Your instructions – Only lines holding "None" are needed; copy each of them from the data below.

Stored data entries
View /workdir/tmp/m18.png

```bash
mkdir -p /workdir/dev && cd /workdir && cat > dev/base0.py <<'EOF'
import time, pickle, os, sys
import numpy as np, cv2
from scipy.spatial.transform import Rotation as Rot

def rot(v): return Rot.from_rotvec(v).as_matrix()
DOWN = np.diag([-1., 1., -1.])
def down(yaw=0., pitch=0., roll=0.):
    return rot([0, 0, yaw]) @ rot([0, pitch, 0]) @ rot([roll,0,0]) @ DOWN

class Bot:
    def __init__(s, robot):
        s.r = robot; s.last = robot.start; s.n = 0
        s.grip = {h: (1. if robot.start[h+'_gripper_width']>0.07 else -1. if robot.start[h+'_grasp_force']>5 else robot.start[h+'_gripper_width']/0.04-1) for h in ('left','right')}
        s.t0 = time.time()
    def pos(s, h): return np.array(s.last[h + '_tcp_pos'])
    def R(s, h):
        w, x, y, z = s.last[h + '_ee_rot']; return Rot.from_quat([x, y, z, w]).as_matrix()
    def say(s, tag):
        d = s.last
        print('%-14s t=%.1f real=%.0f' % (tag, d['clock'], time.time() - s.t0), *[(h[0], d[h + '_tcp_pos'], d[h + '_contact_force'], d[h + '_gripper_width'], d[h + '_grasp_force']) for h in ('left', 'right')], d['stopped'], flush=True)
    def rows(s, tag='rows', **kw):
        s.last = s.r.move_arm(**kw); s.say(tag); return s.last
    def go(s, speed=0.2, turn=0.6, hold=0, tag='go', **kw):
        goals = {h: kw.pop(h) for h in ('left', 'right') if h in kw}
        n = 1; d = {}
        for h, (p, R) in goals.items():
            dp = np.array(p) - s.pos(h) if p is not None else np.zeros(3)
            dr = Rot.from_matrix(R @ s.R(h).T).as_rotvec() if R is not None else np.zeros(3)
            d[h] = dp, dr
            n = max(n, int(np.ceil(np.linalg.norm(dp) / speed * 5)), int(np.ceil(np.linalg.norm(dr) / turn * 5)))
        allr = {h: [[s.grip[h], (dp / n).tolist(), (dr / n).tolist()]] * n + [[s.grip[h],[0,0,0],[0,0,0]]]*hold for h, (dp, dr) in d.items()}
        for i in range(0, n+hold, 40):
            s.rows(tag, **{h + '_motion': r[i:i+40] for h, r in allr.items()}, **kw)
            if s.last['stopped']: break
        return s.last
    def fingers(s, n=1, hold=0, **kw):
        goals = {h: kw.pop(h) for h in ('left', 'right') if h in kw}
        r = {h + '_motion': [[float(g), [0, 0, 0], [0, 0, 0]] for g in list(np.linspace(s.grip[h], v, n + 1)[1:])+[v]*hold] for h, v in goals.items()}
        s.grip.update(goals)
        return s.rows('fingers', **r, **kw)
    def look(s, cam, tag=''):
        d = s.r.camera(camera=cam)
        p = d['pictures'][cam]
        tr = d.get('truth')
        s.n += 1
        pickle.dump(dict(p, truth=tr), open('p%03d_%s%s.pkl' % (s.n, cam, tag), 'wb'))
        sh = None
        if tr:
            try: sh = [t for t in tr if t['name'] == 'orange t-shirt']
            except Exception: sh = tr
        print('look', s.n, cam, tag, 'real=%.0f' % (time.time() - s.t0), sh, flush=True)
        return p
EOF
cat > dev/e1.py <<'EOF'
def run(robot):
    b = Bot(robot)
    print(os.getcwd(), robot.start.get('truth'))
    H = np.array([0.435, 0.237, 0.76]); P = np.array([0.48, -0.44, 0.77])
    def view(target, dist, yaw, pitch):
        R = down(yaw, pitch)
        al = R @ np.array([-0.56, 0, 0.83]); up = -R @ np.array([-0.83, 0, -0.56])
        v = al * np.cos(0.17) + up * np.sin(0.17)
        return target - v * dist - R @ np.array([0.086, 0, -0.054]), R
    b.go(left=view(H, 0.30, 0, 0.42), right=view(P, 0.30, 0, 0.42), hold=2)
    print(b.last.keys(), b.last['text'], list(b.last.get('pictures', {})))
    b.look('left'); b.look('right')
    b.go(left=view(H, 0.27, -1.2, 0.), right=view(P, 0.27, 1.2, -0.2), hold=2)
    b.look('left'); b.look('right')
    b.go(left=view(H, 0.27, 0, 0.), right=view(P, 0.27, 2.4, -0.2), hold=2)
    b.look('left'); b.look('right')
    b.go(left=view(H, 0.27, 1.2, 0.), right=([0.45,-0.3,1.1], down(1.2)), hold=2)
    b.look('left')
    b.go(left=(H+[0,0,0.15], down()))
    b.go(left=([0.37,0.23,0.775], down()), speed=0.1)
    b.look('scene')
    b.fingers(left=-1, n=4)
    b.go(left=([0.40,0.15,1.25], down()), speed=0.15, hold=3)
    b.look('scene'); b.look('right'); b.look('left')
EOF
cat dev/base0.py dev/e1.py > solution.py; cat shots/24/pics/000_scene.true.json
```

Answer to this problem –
            dp = np.array(p) - s.pos(h) if p is not None else np.zeros(3)
            dr = Rot.from_matrix(R @ s.R(h).T).as_rotvec() if R is not None else np.zeros(3)
        sh = None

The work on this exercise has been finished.